I promised solutions to help higher education navigate tremendous headwinds, so let’s get started. And why not start big with the advantages of scale?
Scale matters in higher education as it does in other industries. It matters a lot. By expanding their operating scale, universities and colleges (hereafter higher education institutions or HEIs) can:
- Improve student affordability, access, retention, and graduation rates
- Introduce agility in educational programming and innovation because faculty and staff have greater breadth and depth of expertise that can be assembled in new ways to address new and emerging needs and problems;
- Spin up intimate student learning opportunities and living experiences, mimicking and possibly improving upon distinctive educational experiences offered by small-scale liberal arts colleges;
- Collect and mine data to improve performance in everything from enrollment and graduation rates to efficient facilities and human resource management, alumni and donor giving; and
- Drive down unit costs of business and educational functions, investing savings in improving student access, affordability, and outcomes.
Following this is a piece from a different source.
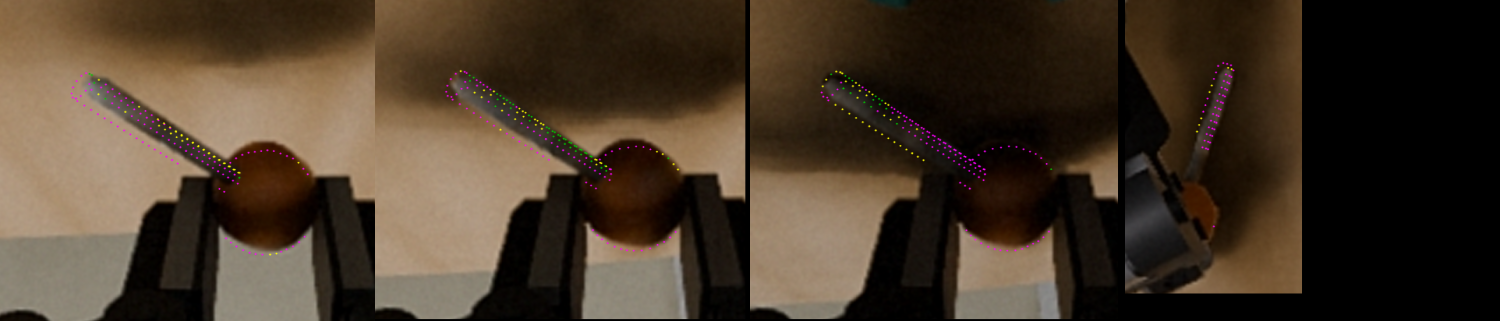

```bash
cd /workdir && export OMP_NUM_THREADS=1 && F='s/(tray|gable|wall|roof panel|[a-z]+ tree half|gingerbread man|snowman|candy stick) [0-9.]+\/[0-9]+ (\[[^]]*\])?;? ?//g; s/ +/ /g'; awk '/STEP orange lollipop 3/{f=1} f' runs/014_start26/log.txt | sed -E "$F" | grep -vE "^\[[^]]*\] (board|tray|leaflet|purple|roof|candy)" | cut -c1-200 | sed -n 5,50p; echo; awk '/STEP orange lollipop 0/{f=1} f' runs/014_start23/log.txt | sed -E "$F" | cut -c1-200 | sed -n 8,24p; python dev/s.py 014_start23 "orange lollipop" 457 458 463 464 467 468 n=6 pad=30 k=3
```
There is no single pathway to scale. Some are well-known; others are just now emerging.
Organic enrollment growth is the most well-known. Think of the tremendous growth from 1990-2010 at public institutions like UCLA and the University of Central Florida among others. It reflected demographic trends (the rapid expansion in the size of the college-ready, high-school-leaving population associated with the baby boomers and their children), relatively low prices, and, in many cases, locational advantages. Outside of a handful of states like Tennessee and Texas, where the high-school-leaving population continues to expand, the only reliable path to enrollment growth will require transformative change in education and business models.
Shared services took off in the 1990s by borrowing technology from the corporate sector that systematized routine business processes and enabled them to be offered once for multiple HEIs. By scaling back-office functions (e.g., payroll, HR, procurement, IT infrastructure and enterprise applications), shared services captured efficiencies and were typically found in “systems” – HEIs responsible to a single governing authority.